Joaquim Ramos lamenta também que muitas vítimas não tenham requerido a abertura da instrução “por falta de dinheiro” e confessou ser “triste” viver num país “que trata estas pessoas desta maneira”. A nova sede da associação fica situada numa loja cedida pela Câmara de Vila Franca de Xira no bairro da Soda Póvoa, no Forte da Casa, uma das localidades mais afectadas pelo surto.
Alberto Mesquita, presidente do município, voltou a frisar que a câmara “tudo fez”, desde a primeira hora, para estar ao lado das vítimas.

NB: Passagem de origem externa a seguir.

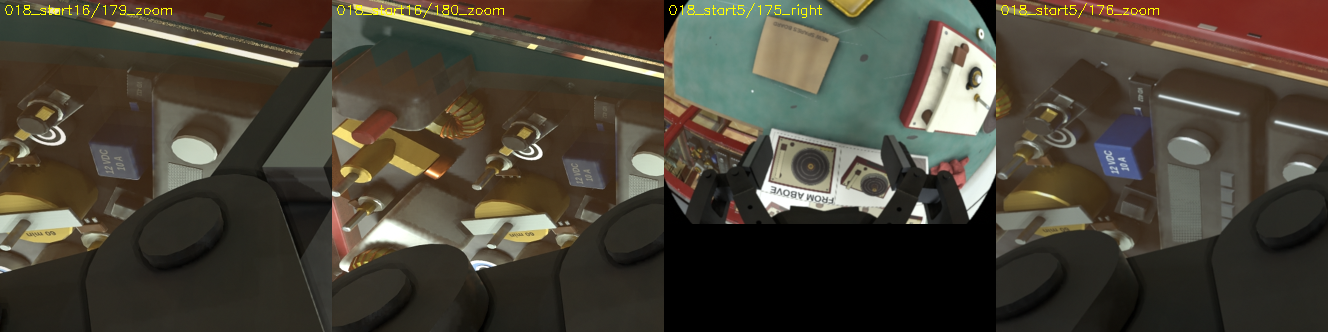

Garantia dada também pelo presidente da junta da União de Freguesias da Póvoa de Santa Iria e Forte da Casa, Jorge Ribeiro.
“Há duas questões que neste momento nos preocupam: a primeira que o processo seja terminado o mais depressa possível; e a outra que seja encontrada uma solução para todas as outras vítimas para quem não foi estabelecido um nexo de causalidade”, defendeu Mesquita, à margem da cerimónia.
No discurso que leu depois de descerrar a placa, o autarca lembrou o “valor simbólico” da cerimónia e lamentou as “dificuldades jurídicas” que o processo tem e que tornam tudo “mais penoso” para as vítimas. “A condição social em que estão hoje muitas das vítimas é uma preocupação. A maioria passou a necessitar de tomar uma medicação específica todos os dias. O processo é complexo, tem muitos pedidos de instrução e por isso será longo e árduo. Todos os lesados devem ser devidamente indemnizados pelo que sofreram e ainda sofrem. Só assim se poderá falar de justiça”, disse Alberto Mesquita.